石碑中,凝聚一股力量,將他的心神彈了出來。
“天碑!”
剛才他得到了一些信息,知道了石碑的真正面目,乃是先天而成,天地造化。
楚陽露出了復雜之色,卻也十分欣喜。
他沒有離開,就站在天碑下,以心神念力,參悟天碑的氣息,讓他沉淀的智慧快速的化為自身的資糧,領悟至理。
遠處,蜃樓已經排開大浪而來。
船頭上,眾人目光灼熱的望著三座山峰。
“這就是仙山?”
張良難以置信道。
“應該是…神物自晦吧!”
楚南公嘴角扯了扯,最終給出了一個答案。
“仙山仙山,仙人之山,我等還沒有親臨,自然難以窺其全貌,發現真容!”云中君道,“等我們登上仙山,定能得見仙山真貌,會不會有仙鶴飛舞?仙藥滿山?”

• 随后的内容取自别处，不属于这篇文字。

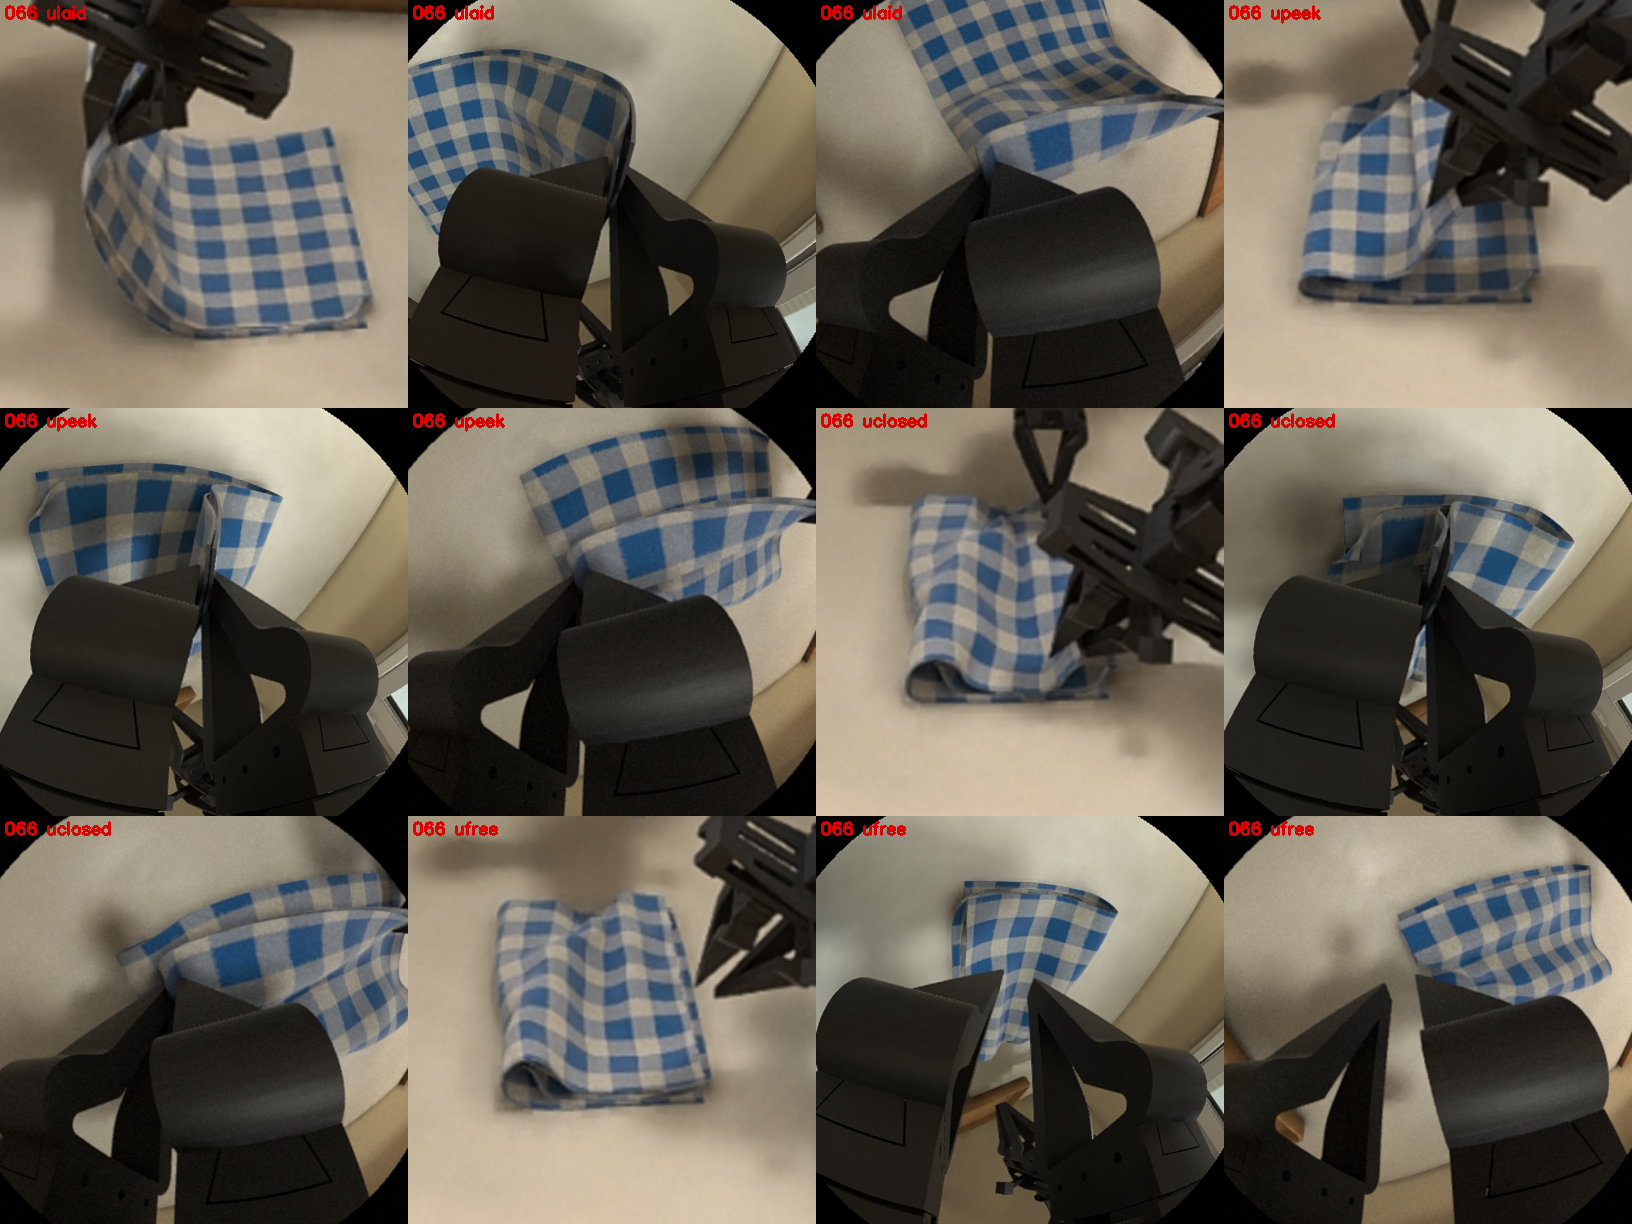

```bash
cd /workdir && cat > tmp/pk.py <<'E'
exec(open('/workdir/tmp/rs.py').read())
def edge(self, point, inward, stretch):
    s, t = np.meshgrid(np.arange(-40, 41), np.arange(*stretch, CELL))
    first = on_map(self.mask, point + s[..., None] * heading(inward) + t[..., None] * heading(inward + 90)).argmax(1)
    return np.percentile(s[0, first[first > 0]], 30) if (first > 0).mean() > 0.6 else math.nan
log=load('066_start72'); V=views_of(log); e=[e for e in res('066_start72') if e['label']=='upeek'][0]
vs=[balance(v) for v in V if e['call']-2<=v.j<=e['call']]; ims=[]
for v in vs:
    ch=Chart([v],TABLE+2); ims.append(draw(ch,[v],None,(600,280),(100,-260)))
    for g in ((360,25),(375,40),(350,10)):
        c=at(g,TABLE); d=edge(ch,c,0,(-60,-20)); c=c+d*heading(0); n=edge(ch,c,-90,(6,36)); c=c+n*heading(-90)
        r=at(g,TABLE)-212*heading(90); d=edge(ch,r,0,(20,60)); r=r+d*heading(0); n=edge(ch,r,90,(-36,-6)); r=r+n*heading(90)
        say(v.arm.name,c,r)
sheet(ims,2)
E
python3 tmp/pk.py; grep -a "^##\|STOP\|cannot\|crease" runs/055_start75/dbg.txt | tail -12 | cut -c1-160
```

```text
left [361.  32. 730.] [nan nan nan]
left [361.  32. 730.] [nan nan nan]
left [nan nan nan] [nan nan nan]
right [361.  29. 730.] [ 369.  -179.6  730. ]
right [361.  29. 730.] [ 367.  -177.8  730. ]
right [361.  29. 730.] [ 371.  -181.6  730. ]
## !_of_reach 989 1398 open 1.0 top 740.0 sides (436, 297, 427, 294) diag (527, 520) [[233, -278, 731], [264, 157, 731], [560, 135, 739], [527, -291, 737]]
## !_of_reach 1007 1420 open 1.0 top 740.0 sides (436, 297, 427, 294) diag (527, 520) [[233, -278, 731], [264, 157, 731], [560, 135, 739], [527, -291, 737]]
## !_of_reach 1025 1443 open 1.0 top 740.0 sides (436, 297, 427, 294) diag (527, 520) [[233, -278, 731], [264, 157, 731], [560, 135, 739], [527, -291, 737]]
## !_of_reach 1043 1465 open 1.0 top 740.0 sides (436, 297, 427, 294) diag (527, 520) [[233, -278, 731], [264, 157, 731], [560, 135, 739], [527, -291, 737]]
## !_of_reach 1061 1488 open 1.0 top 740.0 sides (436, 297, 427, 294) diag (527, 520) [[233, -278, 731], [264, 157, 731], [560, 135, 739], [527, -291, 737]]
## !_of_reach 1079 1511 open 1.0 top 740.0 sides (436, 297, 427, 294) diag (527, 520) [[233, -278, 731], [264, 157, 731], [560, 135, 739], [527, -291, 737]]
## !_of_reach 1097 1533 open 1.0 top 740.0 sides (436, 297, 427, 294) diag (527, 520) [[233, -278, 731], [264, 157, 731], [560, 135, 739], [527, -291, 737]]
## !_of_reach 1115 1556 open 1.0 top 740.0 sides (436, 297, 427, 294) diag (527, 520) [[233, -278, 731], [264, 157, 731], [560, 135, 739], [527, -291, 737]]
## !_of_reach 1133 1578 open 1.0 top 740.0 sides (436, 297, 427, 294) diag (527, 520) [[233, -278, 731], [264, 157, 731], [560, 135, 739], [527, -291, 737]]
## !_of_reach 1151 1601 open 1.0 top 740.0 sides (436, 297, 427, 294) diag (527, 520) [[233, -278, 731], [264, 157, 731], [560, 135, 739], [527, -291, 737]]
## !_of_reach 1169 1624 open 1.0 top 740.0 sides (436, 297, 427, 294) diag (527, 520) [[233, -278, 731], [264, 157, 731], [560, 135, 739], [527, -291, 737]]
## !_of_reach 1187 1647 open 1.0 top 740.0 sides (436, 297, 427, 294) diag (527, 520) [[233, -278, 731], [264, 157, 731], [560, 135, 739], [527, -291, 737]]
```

東皇太一抿了抿嘴,他目光一凝,在左側的山峰上看到了一個身影,臉色立即陰沉了下來。
“那塊石碑下,好似有一個人?”
北冥子忽然手指山峰,驚疑道。
“好大的石碑,若是不注意,哪怕以我們的目力,也難以發現!”鬼谷子驚嘆,“仙山剛剛出現,怎么會有人?”
“那就是楚陽!”
東皇太一暗暗咬牙。
“楚陽?國師!”
北冥子震驚,“他們會先我們而到達?我們乘坐蜃樓而來,一路艱難,并沒有發現其它大舟,這個地方,空中又難以飛行,他是如何跟隨的?又如何瞞過我們的感應先一步登山?”
一系列的疑問,也是眾人不解之處。
“唯一的可能,就是他的實力太過強大,就連虛空的壓制,都不能限制他飛行!”張良低低說道,“若是修為超越我們太多,瞞過我們的感應自然輕而易舉。”
幾人呼吸一滯。
“嘿,我已經觸摸到天人界限,實力絕頂,以我們幾人聯合一起的實力,我就不信斗不過他一個!”北冥子冷笑,“以我之見,直接過去,先將他鎮壓再說,省得搗亂!”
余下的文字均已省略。